Contes cruels de la jeunesse - 1960 - Nagisa Oshima

Conte d’une jeunesse libre vivant pleinement sa folie et son amour, dans une société en proie aux manifestations et aux changements culturels d’après-guerre, sans jamais se soucier d’autre chose que d’un présent à croquer littéralement avant qu’il ne soit trop tard. Après avoir décrit la fracture sociale d’une société, Nagisa Oshima se tourne vers le fossé générationnel avec cette jeunesse contemporaine coincée dans une bulle d’amour et de passion amenant chez les autres un peu de jalousie mais le plus souvent de la nostalgie pour une période manquée.
Jeune lycéenne joueuse, Makoto profite du désir qu’elle suscite chez les hommes mûrs pour se faire raccompagner chez elle avec une copine. Un soir, se retrouvant seule elle doit faire face au comportement animal d’un de ces hommes désirant satisfaire son appétit sexuel. Heureusement, un jeune homme intervient pour donner une bonne correction et sauver Makoto. C’est le début d’un amour ambigu mais profond entre Kiyoshi et la jeune femme, un sentiment qui tente d’affranchir toutes les contraintes possibles posées par la société et ses lois.

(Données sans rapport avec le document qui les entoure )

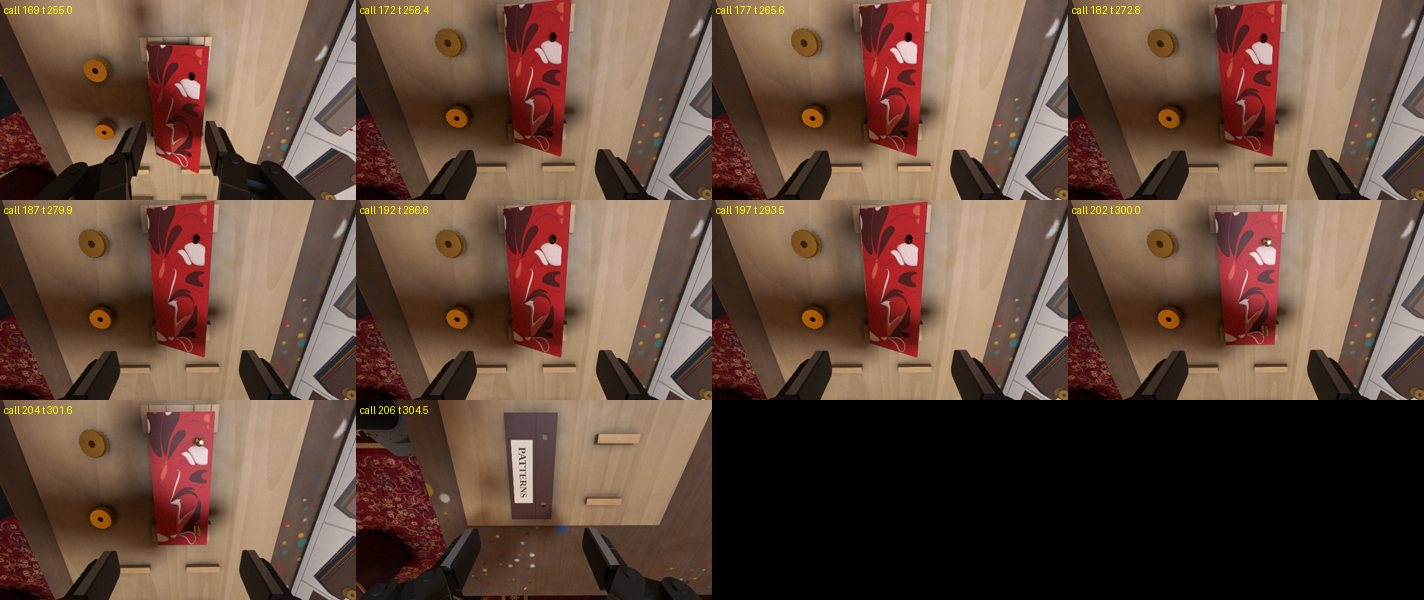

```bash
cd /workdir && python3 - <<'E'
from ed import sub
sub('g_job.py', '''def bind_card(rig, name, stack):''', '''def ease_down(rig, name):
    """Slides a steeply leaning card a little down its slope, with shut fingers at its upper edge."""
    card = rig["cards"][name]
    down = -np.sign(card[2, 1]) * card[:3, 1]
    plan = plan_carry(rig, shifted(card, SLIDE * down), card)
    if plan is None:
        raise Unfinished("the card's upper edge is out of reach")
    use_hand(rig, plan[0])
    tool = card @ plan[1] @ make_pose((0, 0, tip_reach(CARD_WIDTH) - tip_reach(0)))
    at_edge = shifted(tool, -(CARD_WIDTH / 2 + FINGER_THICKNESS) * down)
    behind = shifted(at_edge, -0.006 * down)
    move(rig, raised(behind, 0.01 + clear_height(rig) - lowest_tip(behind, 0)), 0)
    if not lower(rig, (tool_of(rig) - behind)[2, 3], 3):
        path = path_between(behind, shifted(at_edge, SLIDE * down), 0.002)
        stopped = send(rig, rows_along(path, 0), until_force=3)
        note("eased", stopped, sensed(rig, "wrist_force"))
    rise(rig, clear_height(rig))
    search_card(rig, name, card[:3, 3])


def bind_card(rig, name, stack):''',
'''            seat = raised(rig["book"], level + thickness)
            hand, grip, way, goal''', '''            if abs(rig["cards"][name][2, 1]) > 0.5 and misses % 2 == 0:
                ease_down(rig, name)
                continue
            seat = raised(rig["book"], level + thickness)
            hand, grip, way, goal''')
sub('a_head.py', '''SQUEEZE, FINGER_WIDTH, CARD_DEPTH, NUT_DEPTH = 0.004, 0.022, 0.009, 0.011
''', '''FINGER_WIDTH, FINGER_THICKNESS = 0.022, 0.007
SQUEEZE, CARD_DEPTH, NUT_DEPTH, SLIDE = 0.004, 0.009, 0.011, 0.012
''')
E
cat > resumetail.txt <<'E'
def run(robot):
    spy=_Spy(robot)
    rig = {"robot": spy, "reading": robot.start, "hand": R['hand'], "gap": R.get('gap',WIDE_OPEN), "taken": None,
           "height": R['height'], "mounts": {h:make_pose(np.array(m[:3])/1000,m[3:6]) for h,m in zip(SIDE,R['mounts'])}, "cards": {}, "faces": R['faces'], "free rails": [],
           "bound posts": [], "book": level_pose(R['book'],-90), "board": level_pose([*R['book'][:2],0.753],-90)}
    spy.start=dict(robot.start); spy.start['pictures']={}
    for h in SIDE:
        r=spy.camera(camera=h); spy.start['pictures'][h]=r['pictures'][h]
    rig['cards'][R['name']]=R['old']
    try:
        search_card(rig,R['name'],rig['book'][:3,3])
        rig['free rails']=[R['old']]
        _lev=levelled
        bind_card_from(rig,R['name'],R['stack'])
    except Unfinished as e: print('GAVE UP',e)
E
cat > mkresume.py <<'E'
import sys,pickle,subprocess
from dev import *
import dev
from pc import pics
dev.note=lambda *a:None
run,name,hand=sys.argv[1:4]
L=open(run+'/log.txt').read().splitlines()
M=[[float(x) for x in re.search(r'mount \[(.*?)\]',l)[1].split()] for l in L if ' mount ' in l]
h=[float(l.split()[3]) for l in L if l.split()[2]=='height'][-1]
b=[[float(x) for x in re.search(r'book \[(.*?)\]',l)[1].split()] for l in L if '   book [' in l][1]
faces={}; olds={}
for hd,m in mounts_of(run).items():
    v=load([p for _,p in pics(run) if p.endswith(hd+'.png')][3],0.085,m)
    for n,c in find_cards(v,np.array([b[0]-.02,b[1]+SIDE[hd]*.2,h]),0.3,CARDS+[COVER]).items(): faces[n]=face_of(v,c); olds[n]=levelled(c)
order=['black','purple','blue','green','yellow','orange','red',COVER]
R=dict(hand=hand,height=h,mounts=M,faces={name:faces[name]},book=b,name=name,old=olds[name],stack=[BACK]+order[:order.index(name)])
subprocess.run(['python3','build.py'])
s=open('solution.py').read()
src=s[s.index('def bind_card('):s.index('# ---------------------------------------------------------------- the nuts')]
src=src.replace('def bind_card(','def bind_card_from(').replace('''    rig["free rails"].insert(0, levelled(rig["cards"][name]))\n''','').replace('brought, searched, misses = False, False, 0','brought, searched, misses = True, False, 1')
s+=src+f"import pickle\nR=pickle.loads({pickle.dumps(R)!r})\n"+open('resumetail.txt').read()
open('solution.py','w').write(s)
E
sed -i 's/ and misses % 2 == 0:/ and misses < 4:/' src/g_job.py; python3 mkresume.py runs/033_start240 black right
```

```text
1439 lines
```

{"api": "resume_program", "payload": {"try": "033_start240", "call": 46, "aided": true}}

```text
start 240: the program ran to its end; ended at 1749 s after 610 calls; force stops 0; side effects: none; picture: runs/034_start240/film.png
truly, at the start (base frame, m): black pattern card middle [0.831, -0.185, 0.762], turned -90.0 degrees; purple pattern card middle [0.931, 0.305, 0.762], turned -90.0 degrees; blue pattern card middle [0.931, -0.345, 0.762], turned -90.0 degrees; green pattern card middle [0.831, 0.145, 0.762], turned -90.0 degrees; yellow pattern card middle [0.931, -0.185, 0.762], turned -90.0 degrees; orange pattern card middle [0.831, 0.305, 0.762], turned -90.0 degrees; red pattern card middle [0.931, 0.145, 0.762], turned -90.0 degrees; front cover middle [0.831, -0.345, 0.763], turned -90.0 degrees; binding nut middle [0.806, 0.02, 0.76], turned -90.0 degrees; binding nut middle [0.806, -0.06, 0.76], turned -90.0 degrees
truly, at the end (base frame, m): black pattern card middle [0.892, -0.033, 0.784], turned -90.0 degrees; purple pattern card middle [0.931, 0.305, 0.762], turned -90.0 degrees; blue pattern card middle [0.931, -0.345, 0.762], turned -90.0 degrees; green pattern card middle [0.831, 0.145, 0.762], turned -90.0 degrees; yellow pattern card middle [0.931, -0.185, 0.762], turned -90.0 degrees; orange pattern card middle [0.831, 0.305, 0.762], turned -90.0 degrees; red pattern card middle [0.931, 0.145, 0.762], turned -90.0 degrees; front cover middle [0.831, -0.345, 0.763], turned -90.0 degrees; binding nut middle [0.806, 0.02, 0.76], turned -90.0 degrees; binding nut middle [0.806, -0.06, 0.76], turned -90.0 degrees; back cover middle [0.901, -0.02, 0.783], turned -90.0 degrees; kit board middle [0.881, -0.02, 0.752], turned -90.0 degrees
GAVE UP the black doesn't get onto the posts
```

Au travers d’un jeune couple, Oshima dessine l’image cruelle d’une société où les individus, peu importe l’âge, ne trouvent plus de repères précis et doivent se résoudre au mensonge, à la trahison voire finalement à la violence. Les rapports peuvent devenir très rapidement un enchevêtrement d’intérêts qui délaisse les sentiments humains, allant jusqu’à les étouffer. Il ne reste plus qu’une dose d’égoïsme couvert d’un peu d’hypocrisie pour expliquer l’indifférence d’une situation pareille, tirant sur un drame cruel. Pour cette jeunesse, si l’époque parait plus propice à la prospérité, en tout cas bien loin des ruines de l’immédiat après-guerre, il n’y a pas pour autant un bien-être permanent et une assurance sans faille. Encore un effort. Au contraire, l’espoir et les rêves n’existent pas, quant à la rébellion elle disparaît aussitôt que l’amour pointe son nez, comme un substitut à la rage habituelle de cet âge. Cette jeunesse s’engouffre alors toute seule dans une illusion considérée comme finalité ultime, au sein d’une société impitoyable s’employant, volontairement ou non, à la détruire avec indifférence.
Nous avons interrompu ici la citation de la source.